Uncontrollable crying with our daughter!

By: Francielle Daly 

My 7 year old daughter has been coming home and then BAM she’s in tears! Of course I go to something is wrong, something happened to her. And then she tells me nothing is wrong, I just miss so and so. I mean really you were just with this person and now you miss them like they are not ever coming back! I mean it was getting to the point where she would go to anyone’s house come home and she would be so sad and crying and crying! It was driving us crazy!

Little-Baby-Girl-Crying-540x337I was at the point of crying, myself, yelling at her, and telling her to stop acting like a baby. I just couldn’t take it. I really thought, Great another error in my parenting. I also thought maybe there was jealousy between her and her new baby sister. I started to question my connection and attention to her when I was with Genesis. I mean I just kept assuming and making things up! After weeks of this going on I finally reached out to Bill Stierle. He’s been helping me with my parenting since my daughter was 4.

I scheduled a call and told him everything that was going on, he listened and then he gave me solutions! He said that she was simply building greater deals of connections with these people. For example, my mother, When she would come home she would be in tears to the point where she was breathing so hard that she couldn’t breath anymore crying. What I needed to do was not yell or accuse her of not being a big girl but simply empathize with her, practice mourning with her. Losses are going to happen in her life and then there is reconnection that will happen again. It was practicing lose and reconnection with her! OK OK trust me my initial reaction to all this stuff in the beginning was, speaking to your child in this way makes no darn sense! I mean how can this even work! It’s not about learning a new language it’s about putting these words together so connections happens! When I understood this and the process in my wording then, yes then, my child’s reaction was different! And this stuff doesn’t happen overnight but it does get better over time and YES practice is the key!

parentingSo, I had to tell my daughter that I see she felt sad about leaving grandma’s house, and I needed to ask her about all the fun things she did at grandmas. As I started to ask her these questions, her eyes, body language started to open up and she calmed down, she started to see that she was able to go back to grandmas house and be with her again but at this time she needed to be home with me. The more questions about could you be feeling this way and tell me more about the fun things you do with grandma allowed her to see I was empathizing with her. The final phase to my conversation was let me see if we can see grandma soon again. She cried a little after but what was different this time around she never cried to the point where she couldn’t breath and she then started telling me all about what she wanted to do in this summer.

I felt like I had my daughter back in that instant!

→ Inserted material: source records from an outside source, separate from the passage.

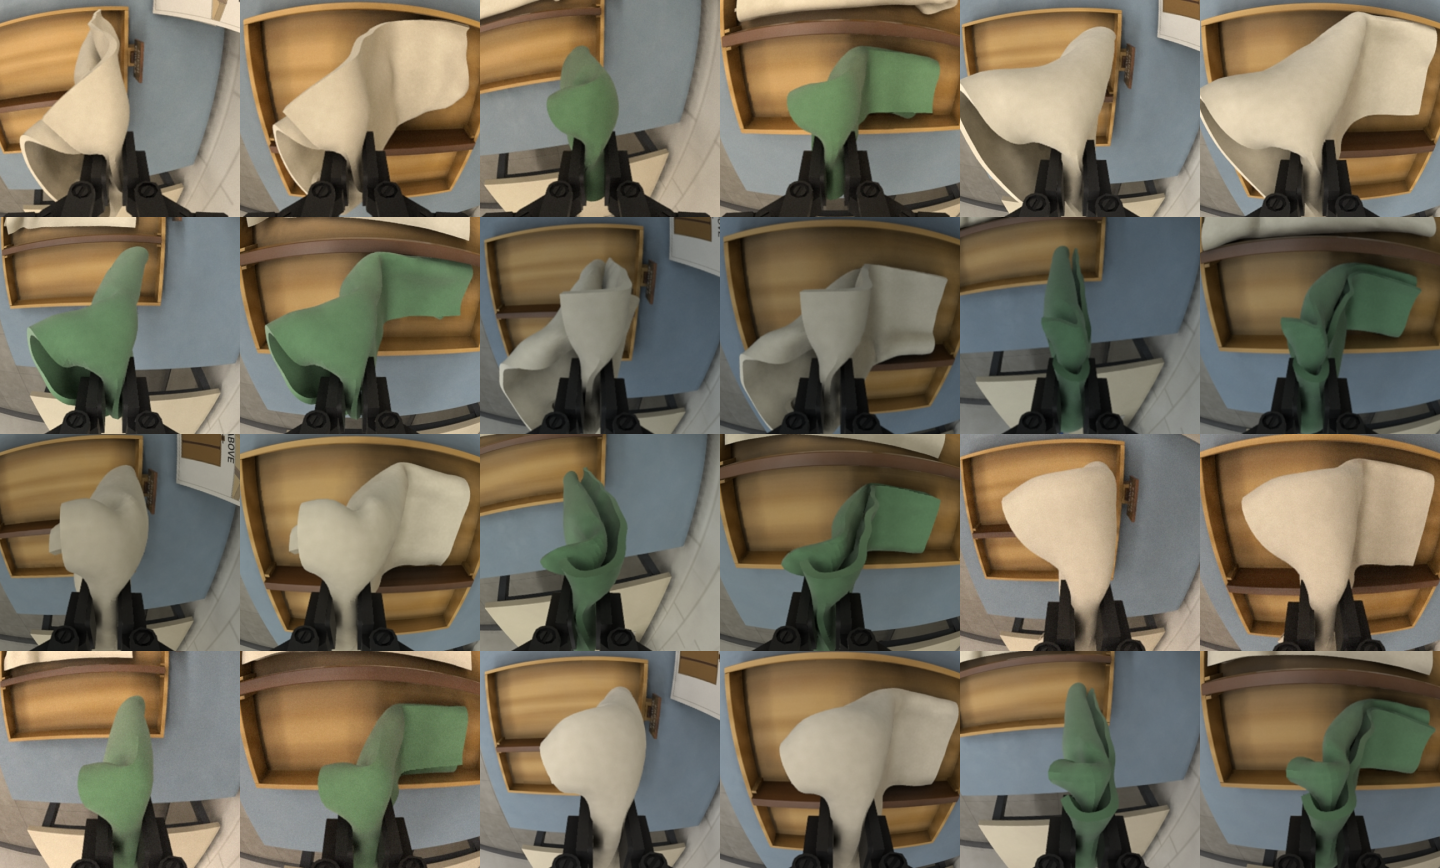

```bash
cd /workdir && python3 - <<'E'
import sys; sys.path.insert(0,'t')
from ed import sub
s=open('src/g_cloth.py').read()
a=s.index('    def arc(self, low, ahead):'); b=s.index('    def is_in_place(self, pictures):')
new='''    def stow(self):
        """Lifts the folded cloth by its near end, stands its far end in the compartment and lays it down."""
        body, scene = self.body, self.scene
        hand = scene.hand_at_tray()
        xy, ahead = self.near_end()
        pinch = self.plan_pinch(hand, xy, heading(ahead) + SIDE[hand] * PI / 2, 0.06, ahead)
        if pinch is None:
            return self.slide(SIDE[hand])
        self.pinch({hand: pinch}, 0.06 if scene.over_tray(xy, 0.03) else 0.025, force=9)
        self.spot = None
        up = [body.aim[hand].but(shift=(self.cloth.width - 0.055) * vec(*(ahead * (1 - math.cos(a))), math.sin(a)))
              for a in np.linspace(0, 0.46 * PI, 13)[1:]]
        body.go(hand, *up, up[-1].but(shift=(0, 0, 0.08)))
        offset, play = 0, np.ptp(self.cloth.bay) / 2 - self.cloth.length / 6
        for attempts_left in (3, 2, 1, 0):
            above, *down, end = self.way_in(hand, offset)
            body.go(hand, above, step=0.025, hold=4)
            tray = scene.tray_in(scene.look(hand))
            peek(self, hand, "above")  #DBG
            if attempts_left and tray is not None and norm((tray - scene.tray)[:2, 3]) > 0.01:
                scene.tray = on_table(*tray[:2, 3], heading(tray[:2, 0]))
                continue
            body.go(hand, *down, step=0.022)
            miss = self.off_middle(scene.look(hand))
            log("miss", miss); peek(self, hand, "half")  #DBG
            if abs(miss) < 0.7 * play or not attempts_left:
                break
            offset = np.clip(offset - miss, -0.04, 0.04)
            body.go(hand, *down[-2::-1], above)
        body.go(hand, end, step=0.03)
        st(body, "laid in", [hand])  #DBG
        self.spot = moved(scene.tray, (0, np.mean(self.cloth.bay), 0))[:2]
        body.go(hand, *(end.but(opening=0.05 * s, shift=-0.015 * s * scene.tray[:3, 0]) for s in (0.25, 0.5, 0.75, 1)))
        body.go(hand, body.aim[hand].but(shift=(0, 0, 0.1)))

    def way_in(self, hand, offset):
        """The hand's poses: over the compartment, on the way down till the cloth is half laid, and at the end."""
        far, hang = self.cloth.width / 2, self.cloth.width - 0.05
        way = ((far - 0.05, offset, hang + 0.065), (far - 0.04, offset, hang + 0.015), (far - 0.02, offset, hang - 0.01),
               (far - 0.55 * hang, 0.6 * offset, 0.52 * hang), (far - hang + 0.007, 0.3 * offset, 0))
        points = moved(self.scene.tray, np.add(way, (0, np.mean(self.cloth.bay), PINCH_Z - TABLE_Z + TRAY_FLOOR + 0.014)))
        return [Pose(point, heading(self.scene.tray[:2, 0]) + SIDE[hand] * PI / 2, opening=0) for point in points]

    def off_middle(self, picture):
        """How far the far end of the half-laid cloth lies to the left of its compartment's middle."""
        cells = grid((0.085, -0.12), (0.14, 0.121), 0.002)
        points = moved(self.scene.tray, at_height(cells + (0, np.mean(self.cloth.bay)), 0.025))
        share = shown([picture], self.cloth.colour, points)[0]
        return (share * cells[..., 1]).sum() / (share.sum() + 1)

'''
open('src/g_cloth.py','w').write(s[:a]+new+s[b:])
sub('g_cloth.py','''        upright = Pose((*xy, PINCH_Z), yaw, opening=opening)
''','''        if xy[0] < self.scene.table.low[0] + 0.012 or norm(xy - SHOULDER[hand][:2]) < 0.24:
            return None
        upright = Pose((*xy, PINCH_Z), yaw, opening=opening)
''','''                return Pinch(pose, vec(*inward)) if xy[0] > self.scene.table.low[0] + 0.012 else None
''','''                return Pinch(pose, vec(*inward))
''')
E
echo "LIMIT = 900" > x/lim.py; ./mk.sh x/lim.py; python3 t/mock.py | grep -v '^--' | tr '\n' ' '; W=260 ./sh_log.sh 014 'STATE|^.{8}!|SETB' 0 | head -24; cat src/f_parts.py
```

The point of me sharing all of this with you is, hey as parents things are going to come up, and sometimes we won’t know what to do, who do you have on your team to help you sort these things out. What resources do you have to help you get thru these phases and stages! I’m happy that I found Bill Stierle and that I have the ability to have him as my parenting expert. AND I get to provide you all with him as one of our Parenting panelist! I’m going to share the recording to our latest Tantrum Webinar below. I asked a lot of questions that were provided by our mommy community. We also have a parenting boot camp coming up. It’s times like above that the parenting boot camp allows you to ask your questions, concerns, and most importantly have real live situations happening around you so you can get those tools to help you when they happen to you!

Click here for the latest recording of our Parenting Webinar:

Want to be part of the Parenting Boot camp Click below: 

click4more

 

Tags: , , , , , , , , , , ,

Leave A Reply (1 comment so far)


  1. Marcielle
    2 years ago

    Thanks for much for sharing this struggle you are having. I too am having struggles with my son spontaneously crying because he misses someone (mostly my husband) since my daughter has been around. I feel hurt and upset with myself when I lose my temper at my son. I try to remind myself that he is only four and that yelling at him about his emotions doesn’t help him nor me and that it mostly teaches him that his emotions are not valid. I feel that your post may help us at home. Thanks again.

my site

Join the Village

Simply Enter your info above to know what's happening in your village, get updates, Newsletters, and SO much More to support you!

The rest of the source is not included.